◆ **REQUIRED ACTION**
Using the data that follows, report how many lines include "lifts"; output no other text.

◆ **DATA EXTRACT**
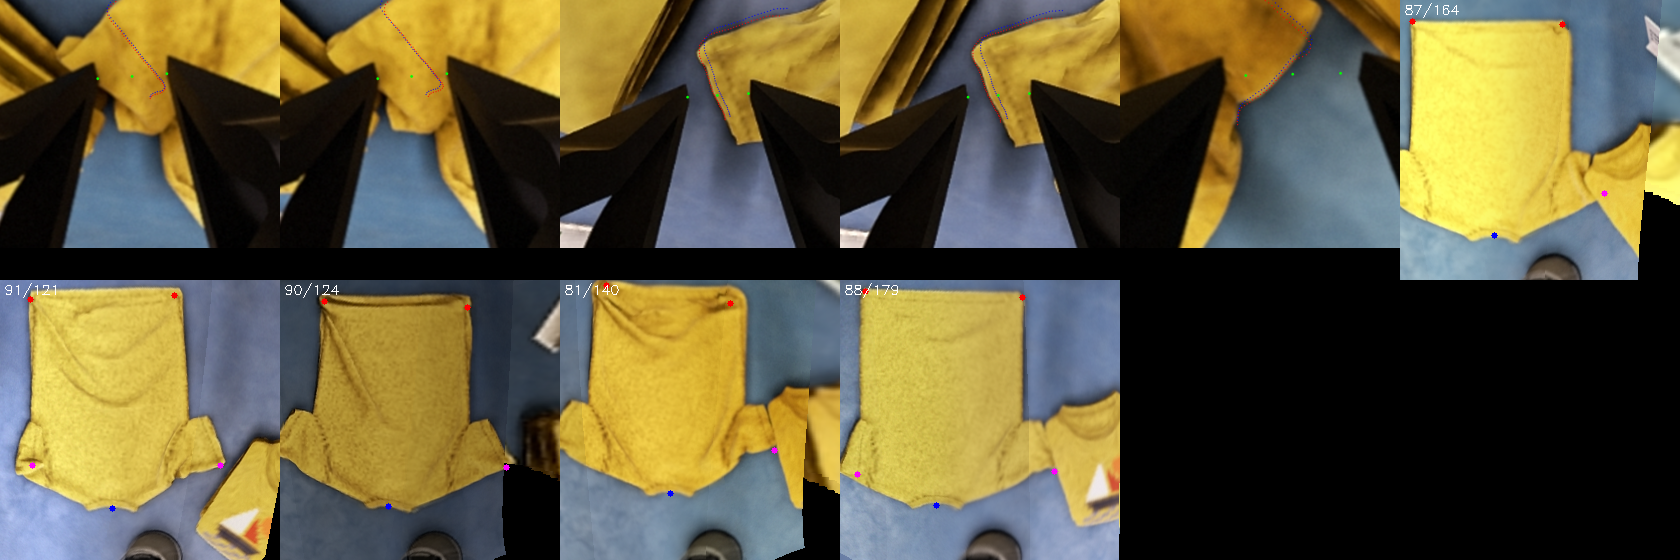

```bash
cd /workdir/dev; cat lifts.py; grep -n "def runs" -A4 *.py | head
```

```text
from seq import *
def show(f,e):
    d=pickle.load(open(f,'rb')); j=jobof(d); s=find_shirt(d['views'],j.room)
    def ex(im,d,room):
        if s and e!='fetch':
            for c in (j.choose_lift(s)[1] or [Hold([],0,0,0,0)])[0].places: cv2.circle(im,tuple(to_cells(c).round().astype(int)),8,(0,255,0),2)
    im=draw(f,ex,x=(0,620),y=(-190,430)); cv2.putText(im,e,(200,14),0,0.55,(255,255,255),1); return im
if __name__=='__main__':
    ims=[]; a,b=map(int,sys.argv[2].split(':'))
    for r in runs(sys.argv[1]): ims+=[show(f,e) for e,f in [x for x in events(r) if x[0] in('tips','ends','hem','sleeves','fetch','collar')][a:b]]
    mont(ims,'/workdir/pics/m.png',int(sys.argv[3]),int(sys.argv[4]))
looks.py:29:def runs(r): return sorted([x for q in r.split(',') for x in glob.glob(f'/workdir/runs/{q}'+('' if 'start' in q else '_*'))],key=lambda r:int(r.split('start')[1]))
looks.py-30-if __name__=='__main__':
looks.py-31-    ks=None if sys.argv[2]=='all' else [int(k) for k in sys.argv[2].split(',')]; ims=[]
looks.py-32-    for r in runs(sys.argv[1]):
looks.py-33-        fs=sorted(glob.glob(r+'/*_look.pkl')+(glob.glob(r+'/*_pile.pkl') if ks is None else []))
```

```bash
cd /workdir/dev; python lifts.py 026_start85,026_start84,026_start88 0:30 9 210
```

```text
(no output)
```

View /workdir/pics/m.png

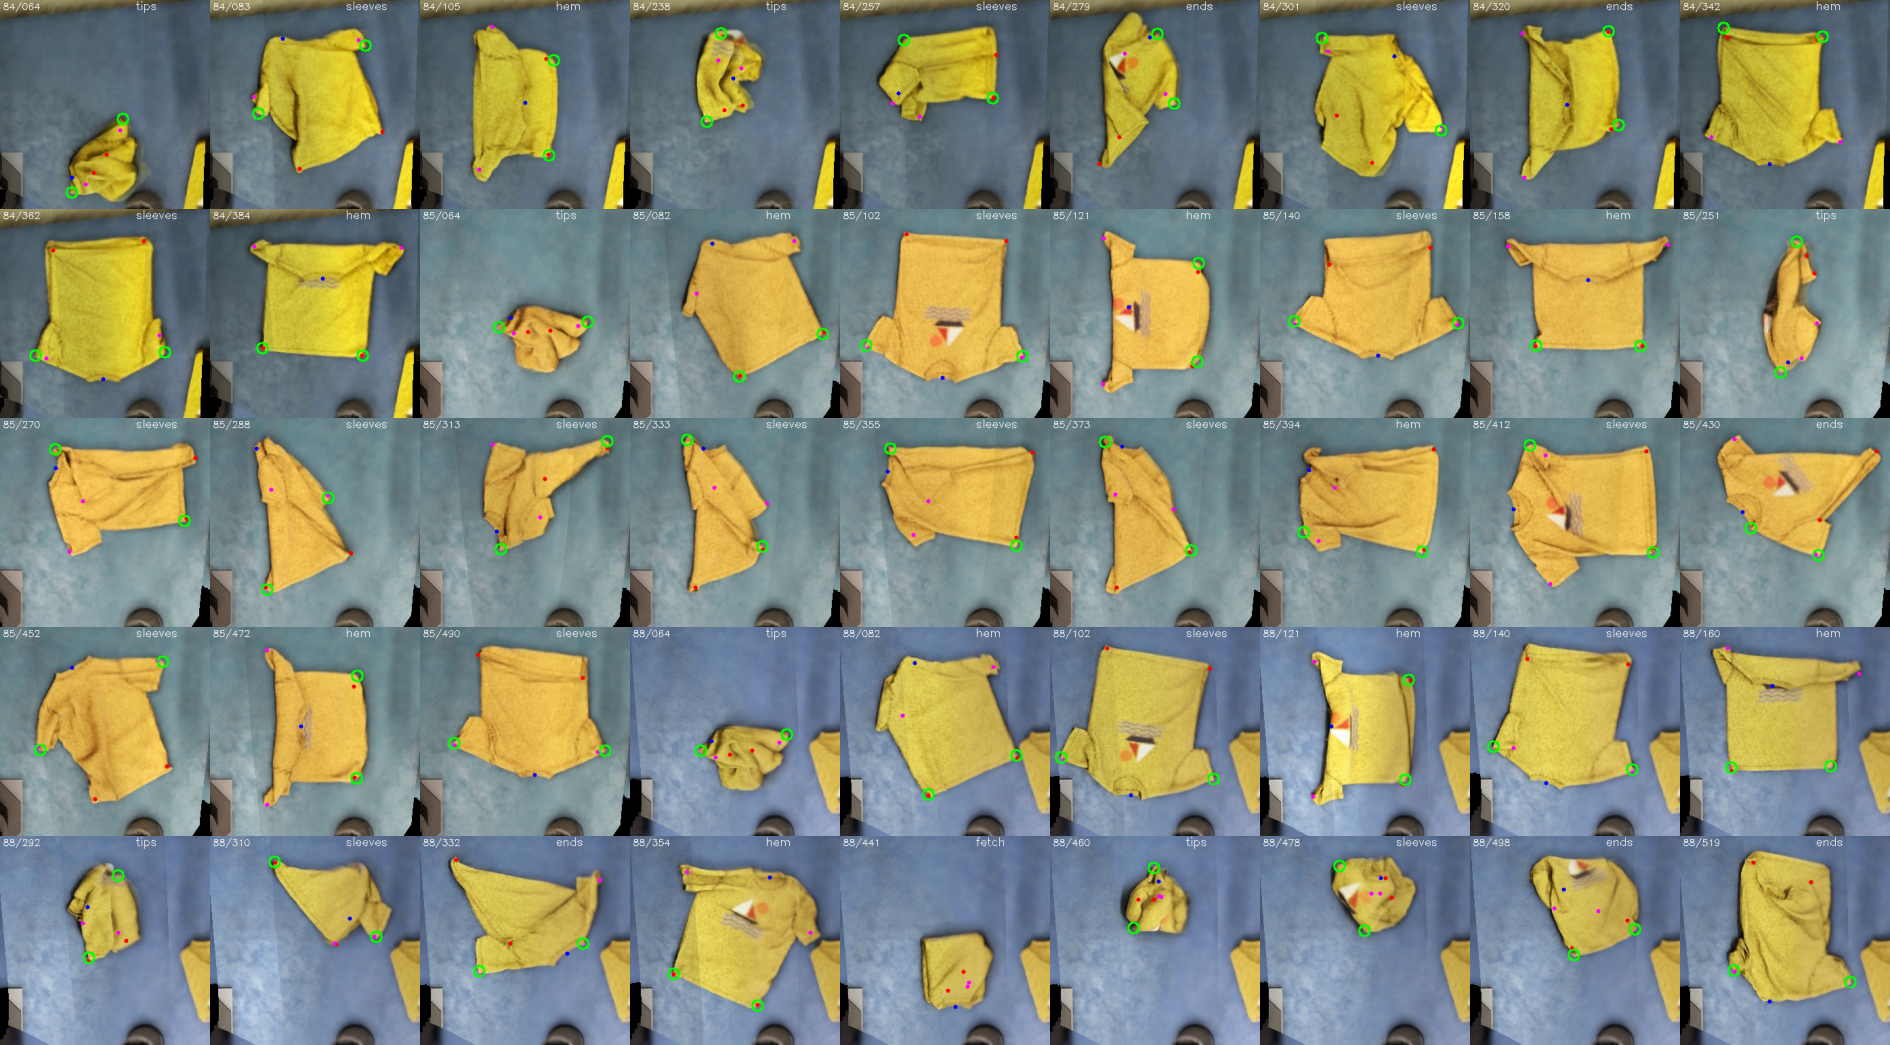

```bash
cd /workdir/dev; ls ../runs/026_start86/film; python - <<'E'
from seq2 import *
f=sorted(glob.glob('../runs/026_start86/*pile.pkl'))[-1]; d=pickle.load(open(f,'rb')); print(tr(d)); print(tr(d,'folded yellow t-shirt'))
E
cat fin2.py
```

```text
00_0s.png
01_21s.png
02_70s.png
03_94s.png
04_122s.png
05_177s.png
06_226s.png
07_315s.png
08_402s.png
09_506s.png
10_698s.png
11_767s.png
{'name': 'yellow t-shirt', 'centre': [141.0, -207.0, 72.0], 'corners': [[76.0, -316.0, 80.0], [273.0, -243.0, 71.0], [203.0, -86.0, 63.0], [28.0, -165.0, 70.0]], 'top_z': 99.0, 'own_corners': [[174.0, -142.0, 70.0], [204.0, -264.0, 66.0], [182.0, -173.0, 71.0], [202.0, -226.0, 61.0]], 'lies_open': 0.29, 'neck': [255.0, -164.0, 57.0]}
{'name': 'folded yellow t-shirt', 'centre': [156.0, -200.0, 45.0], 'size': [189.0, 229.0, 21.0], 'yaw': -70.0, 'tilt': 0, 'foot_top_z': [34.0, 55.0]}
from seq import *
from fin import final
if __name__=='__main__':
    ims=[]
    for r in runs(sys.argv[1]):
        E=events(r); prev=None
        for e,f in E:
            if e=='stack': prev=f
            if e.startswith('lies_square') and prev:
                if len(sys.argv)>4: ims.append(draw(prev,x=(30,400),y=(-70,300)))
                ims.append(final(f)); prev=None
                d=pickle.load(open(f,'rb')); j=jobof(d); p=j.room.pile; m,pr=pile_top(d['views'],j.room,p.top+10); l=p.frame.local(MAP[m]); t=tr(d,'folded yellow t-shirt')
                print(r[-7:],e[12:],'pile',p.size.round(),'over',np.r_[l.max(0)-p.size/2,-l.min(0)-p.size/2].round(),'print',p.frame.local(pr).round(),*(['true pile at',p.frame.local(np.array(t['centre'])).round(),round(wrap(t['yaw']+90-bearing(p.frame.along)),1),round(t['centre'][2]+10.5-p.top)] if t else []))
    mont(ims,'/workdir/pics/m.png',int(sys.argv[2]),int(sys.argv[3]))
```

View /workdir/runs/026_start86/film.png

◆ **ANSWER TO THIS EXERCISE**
2